The economy can easily absorb a 3% loss ($19 billion) of credit card transactions. But the economy might be shaken by the loss of 90% of credit card transaction ($550 billion).
• Many judges said that their hands are tied. Unless a consumer shows up to contest a lawsuit, the judges cannot question the banks or comb through the lawsuits to root out suspicious documents. Instead, they are generally required to issue a summary judgment, in essence an automatic win for the bank.
[Therefore] The errors in credit card suits often go undetected, according to the judges. Unlike in foreclosures, the [CC] borrowers typically do not show up in court to defend themselves. As a result, an estimated 95 percent of lawsuits result in default judgments in favor of lenders. With a default judgment, credit card companies can garnish a consumer’s wages or freeze bank accounts to get their money back.
But as consumers go deeper into debt and unemployment, they’ll have more time to actually contest the credit card debts in court. As they do, the number of default judgments favoring the CC companies will fall, the cost of prosecuting credit card debts will rise, and banks will become increasingly reluctant to make credit available to consumers.
In the future, if you want credit, you’ll have to be something more than a mere “consumer”—you’ll have to show evidence that you have been, are, and are likely to continue being, a “producer”.
As the banks increasingly eschew mere “consumers,” we may see a revival of respect for the only people able to access credit: producers.
As we regain our respect for producers (and lose respect for “consumers”) the nation’s system of values may change. Our economy may evolve from “consumer-based” to “producer-based”. Even our political system may shift from “entitlement-based” to a system based on equal rights—and equal responsibilities. People might have to work to receive welfare. Subsidies might disappear.
Credit cards might die, but “Tis an ill wind that blows no good,” hmm?
• Banks make their money by lending. As it becomes increasingly difficult for banks to collect debts, banks will not only suffer losses in revenue, they’ll lend less. Result? The stream of credit available to the public and the fees and interest that would otherwise accrue to the banks will shrink.
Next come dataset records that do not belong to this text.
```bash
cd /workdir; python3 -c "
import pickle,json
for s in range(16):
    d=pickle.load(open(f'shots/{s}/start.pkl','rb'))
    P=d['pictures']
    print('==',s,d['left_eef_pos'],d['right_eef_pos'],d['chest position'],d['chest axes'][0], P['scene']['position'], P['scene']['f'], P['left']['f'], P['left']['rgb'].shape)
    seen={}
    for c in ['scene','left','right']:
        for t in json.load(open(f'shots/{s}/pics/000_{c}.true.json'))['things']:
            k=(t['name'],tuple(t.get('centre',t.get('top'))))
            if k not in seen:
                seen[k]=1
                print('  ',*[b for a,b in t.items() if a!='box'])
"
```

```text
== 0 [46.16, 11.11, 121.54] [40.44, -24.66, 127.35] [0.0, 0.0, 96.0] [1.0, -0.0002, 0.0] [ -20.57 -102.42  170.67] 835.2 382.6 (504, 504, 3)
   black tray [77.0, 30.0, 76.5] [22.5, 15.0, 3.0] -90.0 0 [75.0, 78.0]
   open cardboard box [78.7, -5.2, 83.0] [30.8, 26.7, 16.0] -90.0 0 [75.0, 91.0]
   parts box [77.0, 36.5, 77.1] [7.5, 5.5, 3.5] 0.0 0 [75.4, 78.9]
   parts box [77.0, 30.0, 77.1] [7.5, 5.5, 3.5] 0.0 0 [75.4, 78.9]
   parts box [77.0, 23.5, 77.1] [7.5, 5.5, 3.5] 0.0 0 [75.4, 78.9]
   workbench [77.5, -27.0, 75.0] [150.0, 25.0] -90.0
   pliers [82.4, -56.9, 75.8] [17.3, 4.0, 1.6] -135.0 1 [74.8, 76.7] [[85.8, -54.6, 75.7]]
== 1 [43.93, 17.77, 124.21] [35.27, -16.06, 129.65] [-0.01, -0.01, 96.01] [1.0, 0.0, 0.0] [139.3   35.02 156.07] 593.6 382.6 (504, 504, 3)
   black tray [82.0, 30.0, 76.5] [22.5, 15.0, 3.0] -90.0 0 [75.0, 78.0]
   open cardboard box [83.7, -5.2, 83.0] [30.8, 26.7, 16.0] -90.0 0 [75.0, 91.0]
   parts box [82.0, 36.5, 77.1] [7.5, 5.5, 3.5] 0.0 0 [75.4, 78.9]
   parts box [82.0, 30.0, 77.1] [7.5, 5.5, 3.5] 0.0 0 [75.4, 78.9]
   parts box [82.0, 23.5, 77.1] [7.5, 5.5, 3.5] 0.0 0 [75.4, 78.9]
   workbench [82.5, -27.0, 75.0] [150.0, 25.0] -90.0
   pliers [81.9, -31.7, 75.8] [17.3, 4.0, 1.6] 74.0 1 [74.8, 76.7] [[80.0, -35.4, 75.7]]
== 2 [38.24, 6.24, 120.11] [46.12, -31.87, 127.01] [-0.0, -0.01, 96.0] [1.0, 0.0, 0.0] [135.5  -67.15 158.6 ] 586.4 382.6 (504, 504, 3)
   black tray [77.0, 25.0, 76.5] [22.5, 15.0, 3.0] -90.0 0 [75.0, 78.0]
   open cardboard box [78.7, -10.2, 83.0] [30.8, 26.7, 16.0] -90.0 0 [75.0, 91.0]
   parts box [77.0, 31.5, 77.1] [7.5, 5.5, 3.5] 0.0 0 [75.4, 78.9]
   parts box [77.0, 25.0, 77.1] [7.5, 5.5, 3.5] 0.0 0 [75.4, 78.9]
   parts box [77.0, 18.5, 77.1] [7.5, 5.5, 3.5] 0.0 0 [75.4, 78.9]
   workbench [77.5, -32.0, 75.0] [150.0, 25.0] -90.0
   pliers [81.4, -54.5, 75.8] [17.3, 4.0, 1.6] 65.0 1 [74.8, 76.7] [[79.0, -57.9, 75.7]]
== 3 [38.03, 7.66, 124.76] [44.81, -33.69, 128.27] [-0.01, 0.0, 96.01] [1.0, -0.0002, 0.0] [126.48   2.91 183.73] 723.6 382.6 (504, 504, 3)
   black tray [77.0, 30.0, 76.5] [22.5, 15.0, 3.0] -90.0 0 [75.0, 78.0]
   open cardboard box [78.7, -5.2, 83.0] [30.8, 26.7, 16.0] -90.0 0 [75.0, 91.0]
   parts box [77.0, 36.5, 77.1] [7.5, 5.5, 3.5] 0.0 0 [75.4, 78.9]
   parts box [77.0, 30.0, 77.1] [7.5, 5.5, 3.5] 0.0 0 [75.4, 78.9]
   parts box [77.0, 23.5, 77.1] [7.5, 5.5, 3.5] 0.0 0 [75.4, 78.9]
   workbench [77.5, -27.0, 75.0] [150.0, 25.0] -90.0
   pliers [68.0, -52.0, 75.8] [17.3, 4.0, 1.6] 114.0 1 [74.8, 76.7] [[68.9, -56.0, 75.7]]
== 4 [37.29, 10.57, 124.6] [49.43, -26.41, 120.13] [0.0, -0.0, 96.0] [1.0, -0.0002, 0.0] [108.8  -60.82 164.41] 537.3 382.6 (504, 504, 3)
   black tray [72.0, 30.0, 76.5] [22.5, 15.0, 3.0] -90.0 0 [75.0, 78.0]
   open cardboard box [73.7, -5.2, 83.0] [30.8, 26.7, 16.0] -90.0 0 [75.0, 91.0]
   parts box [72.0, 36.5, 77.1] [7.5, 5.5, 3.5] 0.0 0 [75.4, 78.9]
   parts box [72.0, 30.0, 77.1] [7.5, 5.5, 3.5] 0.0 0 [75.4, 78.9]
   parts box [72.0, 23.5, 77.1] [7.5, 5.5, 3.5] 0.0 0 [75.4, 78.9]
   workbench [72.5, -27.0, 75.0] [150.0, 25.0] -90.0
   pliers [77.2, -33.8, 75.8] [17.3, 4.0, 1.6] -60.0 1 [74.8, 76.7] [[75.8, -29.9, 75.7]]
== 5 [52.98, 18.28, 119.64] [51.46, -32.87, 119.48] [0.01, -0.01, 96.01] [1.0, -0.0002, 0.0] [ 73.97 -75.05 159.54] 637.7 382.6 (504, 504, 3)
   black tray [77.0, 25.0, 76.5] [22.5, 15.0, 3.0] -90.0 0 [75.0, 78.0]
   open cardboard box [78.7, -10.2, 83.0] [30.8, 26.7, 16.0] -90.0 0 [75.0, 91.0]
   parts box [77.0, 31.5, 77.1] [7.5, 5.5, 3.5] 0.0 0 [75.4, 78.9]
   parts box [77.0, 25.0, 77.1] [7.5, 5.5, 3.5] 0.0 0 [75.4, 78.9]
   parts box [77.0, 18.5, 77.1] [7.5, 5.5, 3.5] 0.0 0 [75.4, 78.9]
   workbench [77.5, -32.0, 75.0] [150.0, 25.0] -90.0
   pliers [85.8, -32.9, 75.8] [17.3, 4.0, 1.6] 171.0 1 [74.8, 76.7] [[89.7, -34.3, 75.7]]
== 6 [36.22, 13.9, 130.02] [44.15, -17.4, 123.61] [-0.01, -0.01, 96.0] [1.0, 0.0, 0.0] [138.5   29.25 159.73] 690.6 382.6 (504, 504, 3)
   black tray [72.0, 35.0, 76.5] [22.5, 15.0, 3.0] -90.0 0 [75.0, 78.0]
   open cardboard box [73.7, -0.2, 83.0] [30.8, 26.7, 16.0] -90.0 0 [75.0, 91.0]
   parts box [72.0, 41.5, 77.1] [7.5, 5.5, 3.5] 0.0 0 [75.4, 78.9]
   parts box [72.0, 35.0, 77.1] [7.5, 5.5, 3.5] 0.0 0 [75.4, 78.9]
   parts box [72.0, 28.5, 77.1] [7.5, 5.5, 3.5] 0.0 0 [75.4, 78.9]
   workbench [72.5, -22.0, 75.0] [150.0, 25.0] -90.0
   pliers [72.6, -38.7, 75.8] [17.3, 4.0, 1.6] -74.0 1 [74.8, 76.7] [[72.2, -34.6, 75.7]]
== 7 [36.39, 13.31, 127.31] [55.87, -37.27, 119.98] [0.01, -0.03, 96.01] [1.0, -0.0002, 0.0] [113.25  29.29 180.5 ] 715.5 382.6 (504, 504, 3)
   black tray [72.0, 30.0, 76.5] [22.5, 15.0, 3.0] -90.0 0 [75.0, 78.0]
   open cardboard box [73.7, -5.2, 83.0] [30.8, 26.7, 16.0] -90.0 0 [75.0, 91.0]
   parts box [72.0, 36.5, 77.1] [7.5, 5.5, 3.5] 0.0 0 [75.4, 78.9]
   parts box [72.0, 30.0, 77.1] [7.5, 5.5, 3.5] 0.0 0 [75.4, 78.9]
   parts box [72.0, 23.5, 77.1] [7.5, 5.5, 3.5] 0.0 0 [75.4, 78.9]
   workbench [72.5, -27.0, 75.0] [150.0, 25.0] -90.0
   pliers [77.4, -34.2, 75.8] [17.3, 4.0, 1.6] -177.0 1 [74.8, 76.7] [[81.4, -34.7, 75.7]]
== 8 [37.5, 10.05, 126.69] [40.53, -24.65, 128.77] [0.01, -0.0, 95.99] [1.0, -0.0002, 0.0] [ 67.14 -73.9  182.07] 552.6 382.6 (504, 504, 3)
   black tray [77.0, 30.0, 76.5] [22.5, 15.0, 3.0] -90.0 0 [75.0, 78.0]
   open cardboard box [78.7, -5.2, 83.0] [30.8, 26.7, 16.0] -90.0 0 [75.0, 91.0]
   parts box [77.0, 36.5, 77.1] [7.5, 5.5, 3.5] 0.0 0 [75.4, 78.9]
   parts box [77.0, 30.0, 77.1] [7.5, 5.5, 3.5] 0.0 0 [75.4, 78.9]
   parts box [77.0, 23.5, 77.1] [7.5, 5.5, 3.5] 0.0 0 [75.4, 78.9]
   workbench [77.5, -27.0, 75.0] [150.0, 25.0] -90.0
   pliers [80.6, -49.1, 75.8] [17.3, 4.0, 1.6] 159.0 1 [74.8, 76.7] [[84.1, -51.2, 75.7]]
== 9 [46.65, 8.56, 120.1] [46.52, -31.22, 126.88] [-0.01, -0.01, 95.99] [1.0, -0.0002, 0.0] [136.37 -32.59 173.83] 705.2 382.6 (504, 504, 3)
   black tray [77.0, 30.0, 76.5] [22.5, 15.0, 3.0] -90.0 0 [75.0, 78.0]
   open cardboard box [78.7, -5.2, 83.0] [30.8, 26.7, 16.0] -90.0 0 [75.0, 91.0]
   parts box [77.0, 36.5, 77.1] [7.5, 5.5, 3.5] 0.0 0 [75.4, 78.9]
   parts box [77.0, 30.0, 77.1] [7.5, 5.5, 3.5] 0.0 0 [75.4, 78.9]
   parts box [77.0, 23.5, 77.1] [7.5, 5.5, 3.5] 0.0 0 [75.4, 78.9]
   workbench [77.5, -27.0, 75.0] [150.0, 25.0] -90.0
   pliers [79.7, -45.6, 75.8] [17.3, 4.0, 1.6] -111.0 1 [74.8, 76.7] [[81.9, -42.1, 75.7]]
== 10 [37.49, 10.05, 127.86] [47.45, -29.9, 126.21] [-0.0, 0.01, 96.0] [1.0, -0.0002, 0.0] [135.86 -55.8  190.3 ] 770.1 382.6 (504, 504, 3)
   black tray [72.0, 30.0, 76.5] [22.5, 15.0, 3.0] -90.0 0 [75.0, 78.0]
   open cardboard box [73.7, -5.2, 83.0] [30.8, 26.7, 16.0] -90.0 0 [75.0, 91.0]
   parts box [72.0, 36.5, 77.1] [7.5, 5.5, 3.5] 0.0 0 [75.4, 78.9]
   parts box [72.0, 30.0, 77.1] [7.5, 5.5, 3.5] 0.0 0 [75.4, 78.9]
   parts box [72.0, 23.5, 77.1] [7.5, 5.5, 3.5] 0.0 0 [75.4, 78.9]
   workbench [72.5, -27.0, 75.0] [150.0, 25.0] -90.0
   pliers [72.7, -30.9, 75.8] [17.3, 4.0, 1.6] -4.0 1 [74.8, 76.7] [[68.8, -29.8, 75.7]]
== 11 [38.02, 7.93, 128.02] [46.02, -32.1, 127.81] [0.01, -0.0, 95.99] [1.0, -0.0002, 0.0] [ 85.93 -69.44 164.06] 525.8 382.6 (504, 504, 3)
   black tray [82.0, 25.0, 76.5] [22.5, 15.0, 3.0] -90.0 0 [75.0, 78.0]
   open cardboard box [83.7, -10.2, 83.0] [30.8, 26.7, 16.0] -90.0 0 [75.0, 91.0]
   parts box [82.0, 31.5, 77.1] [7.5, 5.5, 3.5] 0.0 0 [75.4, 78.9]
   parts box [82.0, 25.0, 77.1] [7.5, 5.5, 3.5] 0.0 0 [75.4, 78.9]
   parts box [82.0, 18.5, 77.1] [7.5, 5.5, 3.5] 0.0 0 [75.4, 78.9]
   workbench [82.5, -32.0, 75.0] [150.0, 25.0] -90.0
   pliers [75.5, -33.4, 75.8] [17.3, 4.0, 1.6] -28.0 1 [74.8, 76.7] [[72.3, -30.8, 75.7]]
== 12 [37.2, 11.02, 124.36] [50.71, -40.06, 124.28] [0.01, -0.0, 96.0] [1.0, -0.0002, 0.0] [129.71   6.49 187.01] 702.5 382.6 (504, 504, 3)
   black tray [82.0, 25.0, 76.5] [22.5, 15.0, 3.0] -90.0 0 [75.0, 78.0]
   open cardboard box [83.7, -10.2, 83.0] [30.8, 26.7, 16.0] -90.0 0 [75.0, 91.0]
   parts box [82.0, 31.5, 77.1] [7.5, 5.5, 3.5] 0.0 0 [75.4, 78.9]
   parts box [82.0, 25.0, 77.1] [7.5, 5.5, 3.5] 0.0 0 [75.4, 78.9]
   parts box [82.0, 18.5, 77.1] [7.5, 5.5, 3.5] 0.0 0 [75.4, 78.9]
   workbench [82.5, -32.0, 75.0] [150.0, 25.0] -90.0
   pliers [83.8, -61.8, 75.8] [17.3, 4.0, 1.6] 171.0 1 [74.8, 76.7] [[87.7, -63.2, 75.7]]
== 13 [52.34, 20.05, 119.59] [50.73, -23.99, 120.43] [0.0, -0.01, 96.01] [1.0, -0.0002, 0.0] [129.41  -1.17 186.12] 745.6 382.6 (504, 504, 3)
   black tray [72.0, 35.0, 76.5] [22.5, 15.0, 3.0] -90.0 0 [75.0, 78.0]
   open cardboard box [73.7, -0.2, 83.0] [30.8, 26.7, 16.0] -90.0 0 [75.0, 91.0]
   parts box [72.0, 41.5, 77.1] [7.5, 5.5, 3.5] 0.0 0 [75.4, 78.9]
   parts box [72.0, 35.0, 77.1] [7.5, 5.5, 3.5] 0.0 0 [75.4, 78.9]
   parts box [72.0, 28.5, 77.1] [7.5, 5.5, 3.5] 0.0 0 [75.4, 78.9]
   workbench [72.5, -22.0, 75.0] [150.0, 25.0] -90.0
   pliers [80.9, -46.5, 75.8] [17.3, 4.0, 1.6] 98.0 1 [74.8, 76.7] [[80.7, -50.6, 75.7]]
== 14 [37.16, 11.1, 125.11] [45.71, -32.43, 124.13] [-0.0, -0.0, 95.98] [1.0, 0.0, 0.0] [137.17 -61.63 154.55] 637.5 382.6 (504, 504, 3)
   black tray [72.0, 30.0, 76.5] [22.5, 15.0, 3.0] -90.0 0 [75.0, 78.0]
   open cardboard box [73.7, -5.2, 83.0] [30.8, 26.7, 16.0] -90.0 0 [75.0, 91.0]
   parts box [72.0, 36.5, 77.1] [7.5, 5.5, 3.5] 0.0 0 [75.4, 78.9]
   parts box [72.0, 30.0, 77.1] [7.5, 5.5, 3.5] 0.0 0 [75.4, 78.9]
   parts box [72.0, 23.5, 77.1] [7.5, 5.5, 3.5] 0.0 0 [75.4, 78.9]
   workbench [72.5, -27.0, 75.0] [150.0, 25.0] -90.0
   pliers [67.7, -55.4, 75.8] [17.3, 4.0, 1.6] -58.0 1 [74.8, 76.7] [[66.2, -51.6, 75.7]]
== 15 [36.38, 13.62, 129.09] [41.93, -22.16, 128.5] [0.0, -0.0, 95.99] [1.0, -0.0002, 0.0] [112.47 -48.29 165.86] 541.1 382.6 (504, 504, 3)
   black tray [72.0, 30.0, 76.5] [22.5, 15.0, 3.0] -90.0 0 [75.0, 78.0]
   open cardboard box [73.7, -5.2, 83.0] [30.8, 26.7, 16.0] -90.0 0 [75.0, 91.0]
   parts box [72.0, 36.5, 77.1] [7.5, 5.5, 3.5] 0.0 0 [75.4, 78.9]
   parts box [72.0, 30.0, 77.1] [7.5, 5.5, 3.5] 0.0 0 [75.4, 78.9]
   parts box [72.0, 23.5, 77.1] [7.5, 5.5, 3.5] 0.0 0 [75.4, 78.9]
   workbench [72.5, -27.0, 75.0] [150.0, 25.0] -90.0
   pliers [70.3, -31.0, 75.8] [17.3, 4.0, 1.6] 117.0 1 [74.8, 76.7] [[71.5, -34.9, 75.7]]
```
1) Whatever stimulus (QE3) the Federal Reserve wants to provide to the public will be at least partially offset by diminished access to credit card debt;
2) Banks will make less money in the future and therefore be increasingly prone to fail;
3) As banks restrict access to credit, the economy will tend to slow, recession will be prolonged, depression will become more likely.
America’s decreasing access to credit will not, by itself, cause an economic collapse.
But diminished credit is another “leaf in the breeze” that shows which way the economy is heading. We’re losing confidence in our economy and in our individual ability to make good on our debts. In addition to virtually all the other “leaves” that we can see “blowing in the wind,” it’s hard to avoid the conclusion that our economic “wind” is blowing from prosperity and towards depression.